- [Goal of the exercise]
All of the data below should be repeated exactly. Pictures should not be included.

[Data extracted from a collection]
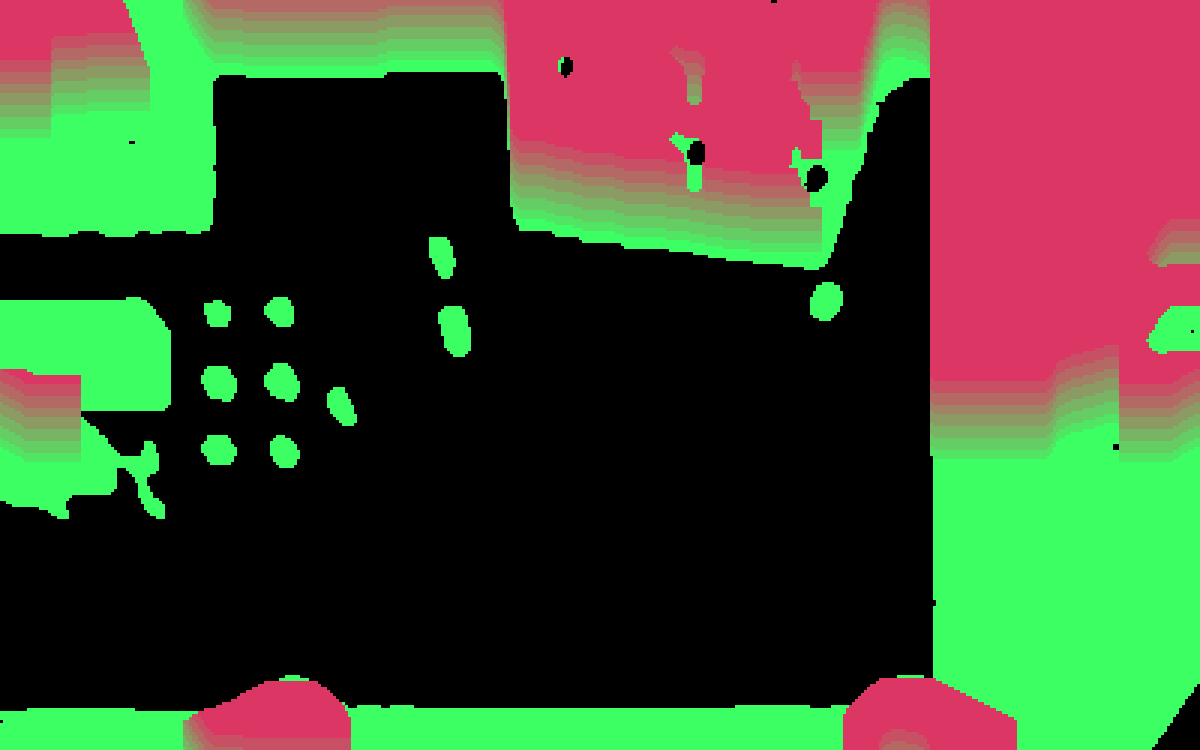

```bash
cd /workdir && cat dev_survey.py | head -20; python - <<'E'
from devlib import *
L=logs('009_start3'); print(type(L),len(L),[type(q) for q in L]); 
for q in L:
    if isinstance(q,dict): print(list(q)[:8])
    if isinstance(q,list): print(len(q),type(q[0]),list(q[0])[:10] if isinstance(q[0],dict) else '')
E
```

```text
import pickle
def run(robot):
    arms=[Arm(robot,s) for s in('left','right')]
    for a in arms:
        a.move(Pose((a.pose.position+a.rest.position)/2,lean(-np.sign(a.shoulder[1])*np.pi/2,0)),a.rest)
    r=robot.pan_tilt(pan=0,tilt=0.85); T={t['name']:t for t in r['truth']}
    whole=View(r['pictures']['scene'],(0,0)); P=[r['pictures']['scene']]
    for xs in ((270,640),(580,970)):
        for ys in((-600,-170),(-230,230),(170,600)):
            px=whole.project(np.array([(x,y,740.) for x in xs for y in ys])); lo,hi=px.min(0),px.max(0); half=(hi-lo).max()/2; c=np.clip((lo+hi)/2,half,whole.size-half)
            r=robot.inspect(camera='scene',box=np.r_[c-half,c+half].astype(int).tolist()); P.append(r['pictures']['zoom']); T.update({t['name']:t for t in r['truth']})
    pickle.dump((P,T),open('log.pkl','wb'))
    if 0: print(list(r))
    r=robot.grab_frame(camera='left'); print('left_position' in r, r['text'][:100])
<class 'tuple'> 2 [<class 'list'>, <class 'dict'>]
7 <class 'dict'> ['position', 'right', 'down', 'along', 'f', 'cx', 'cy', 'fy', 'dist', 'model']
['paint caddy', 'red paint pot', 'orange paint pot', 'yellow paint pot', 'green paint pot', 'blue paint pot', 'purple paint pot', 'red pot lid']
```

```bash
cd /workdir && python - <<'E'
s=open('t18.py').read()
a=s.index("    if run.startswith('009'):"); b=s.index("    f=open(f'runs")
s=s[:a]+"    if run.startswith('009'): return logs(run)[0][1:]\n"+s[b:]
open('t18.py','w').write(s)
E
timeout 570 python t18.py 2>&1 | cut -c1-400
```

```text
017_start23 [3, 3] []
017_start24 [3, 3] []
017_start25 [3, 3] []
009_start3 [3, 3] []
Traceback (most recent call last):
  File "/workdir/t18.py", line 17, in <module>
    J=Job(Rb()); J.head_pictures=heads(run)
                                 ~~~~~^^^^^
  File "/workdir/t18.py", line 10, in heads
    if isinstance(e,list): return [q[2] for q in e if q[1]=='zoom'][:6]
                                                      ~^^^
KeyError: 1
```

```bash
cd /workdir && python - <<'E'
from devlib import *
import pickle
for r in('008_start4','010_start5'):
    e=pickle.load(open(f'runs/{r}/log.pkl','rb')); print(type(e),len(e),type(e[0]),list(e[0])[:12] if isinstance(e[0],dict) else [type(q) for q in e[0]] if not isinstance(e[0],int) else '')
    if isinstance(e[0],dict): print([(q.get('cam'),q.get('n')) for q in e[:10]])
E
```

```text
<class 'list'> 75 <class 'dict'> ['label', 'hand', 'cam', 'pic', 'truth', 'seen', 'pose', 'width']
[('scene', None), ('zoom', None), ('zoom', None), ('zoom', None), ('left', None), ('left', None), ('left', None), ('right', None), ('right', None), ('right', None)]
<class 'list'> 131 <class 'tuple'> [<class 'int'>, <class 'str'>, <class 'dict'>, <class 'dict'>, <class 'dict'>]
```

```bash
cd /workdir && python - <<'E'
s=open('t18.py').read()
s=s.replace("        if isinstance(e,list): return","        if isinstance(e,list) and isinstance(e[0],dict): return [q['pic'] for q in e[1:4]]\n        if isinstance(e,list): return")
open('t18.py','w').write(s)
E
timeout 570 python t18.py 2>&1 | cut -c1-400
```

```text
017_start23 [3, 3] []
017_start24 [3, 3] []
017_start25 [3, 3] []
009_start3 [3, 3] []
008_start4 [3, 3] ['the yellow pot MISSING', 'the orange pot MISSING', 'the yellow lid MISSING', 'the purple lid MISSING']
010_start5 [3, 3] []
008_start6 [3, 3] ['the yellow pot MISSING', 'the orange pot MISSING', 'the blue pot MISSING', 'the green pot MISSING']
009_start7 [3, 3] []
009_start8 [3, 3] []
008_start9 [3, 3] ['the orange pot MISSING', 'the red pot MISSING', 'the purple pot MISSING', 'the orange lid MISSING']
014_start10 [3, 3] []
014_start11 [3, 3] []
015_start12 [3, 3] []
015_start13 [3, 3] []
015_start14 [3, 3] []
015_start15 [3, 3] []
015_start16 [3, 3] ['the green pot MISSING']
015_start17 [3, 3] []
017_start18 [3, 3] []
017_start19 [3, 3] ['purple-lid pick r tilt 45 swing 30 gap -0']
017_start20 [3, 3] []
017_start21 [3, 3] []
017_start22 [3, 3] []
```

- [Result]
```bash
cd /workdir && cat dev_survey.py | head -20; python - <<'E'
from devlib import *
L=logs('009_start3'); print(type(L),len(L),[type(q) for q in L]); 
for q in L:
    if isinstance(q,dict): print(list(q)[:8])
    if isinstance(q,list): print(len(q),type(q[0]),list(q[0])[:10] if isinstance(q[0],dict) else '')
E
```

```text
import pickle
def run(robot):
    arms=[Arm(robot,s) for s in('left','right')]
    for a in arms:
        a.move(Pose((a.pose.position+a.rest.position)/2,lean(-np.sign(a.shoulder[1])*np.pi/2,0)),a.rest)
    r=robot.pan_tilt(pan=0,tilt=0.85); T={t['name']:t for t in r['truth']}
    whole=View(r['pictures']['scene'],(0,0)); P=[r['pictures']['scene']]
    for xs in ((270,640),(580,970)):
        for ys in((-600,-170),(-230,230),(170,600)):
            px=whole.project(np.array([(x,y,740.) for x in xs for y in ys])); lo,hi=px.min(0),px.max(0); half=(hi-lo).max()/2; c=np.clip((lo+hi)/2,half,whole.size-half)
            r=robot.inspect(camera='scene',box=np.r_[c-half,c+half].astype(int).tolist()); P.append(r['pictures']['zoom']); T.update({t['name']:t for t in r['truth']})
    pickle.dump((P,T),open('log.pkl','wb'))
    if 0: print(list(r))
    r=robot.grab_frame(camera='left'); print('left_position' in r, r['text'][:100])
<class 'tuple'> 2 [<class 'list'>, <class 'dict'>]
7 <class 'dict'> ['position', 'right', 'down', 'along', 'f', 'cx', 'cy', 'fy', 'dist', 'model']
['paint caddy', 'red paint pot', 'orange paint pot', 'yellow paint pot', 'green paint pot', 'blue paint pot', 'purple paint pot', 'red pot lid']
```

```bash
cd /workdir && python - <<'E'
s=open('t18.py').read()
a=s.index("    if run.startswith('009'):"); b=s.index("    f=open(f'runs")
s=s[:a]+"    if run.startswith('009'): return logs(run)[0][1:]\n"+s[b:]
open('t18.py','w').write(s)
E
timeout 570 python t18.py 2>&1 | cut -c1-400
```

```text
017_start23 [3, 3] []
017_start24 [3, 3] []
017_start25 [3, 3] []
009_start3 [3, 3] []
Traceback (most recent call last):
  File "/workdir/t18.py", line 17, in <module>
    J=Job(Rb()); J.head_pictures=heads(run)
                                 ~~~~~^^^^^
  File "/workdir/t18.py", line 10, in heads
    if isinstance(e,list): return [q[2] for q in e if q[1]=='zoom'][:6]
                                                      ~^^^
KeyError: 1
```

```bash
cd /workdir && python - <<'E'
from devlib import *
import pickle
for r in('008_start4','010_start5'):
    e=pickle.load(open(f'runs/{r}/log.pkl','rb')); print(type(e),len(e),type(e[0]),list(e[0])[:12] if isinstance(e[0],dict) else [type(q) for q in e[0]] if not isinstance(e[0],int) else '')
    if isinstance(e[0],dict): print([(q.get('cam'),q.get('n')) for q in e[:10]])
E
```

```text
<class 'list'> 75 <class 'dict'> ['label', 'hand', 'cam', 'pic', 'truth', 'seen', 'pose', 'width']
[('scene', None), ('zoom', None), ('zoom', None), ('zoom', None), ('left', None), ('left', None), ('left', None), ('right', None), ('right', None), ('right', None)]
<class 'list'> 131 <class 'tuple'> [<class 'int'>, <class 'str'>, <class 'dict'>, <class 'dict'>, <class 'dict'>]
```

```bash
cd /workdir && python - <<'E'
s=open('t18.py').read()
s=s.replace("        if isinstance(e,list): return","        if isinstance(e,list) and isinstance(e[0],dict): return [q['pic'] for q in e[1:4]]\n        if isinstance(e,list): return")
open('t18.py','w').write(s)
E
timeout 570 python t18.py 2>&1 | cut -c1-400
```

```text
017_start23 [3, 3] []
017_start24 [3, 3] []
017_start25 [3, 3] []
009_start3 [3, 3] []
008_start4 [3, 3] ['the yellow pot MISSING', 'the orange pot MISSING', 'the yellow lid MISSING', 'the purple lid MISSING']
010_start5 [3, 3] []
008_start6 [3, 3] ['the yellow pot MISSING', 'the orange pot MISSING', 'the blue pot MISSING', 'the green pot MISSING']
009_start7 [3, 3] []
009_start8 [3, 3] []
008_start9 [3, 3] ['the orange pot MISSING', 'the red pot MISSING', 'the purple pot MISSING', 'the orange lid MISSING']
014_start10 [3, 3] []
014_start11 [3, 3] []
015_start12 [3, 3] []
015_start13 [3, 3] []
015_start14 [3, 3] []
015_start15 [3, 3] []
015_start16 [3, 3] ['the green pot MISSING']
015_start17 [3, 3] []
017_start18 [3, 3] []
017_start19 [3, 3] ['purple-lid pick r tilt 45 swing 30 gap -0']
017_start20 [3, 3] []
017_start21 [3, 3] []
017_start22 [3, 3] []
```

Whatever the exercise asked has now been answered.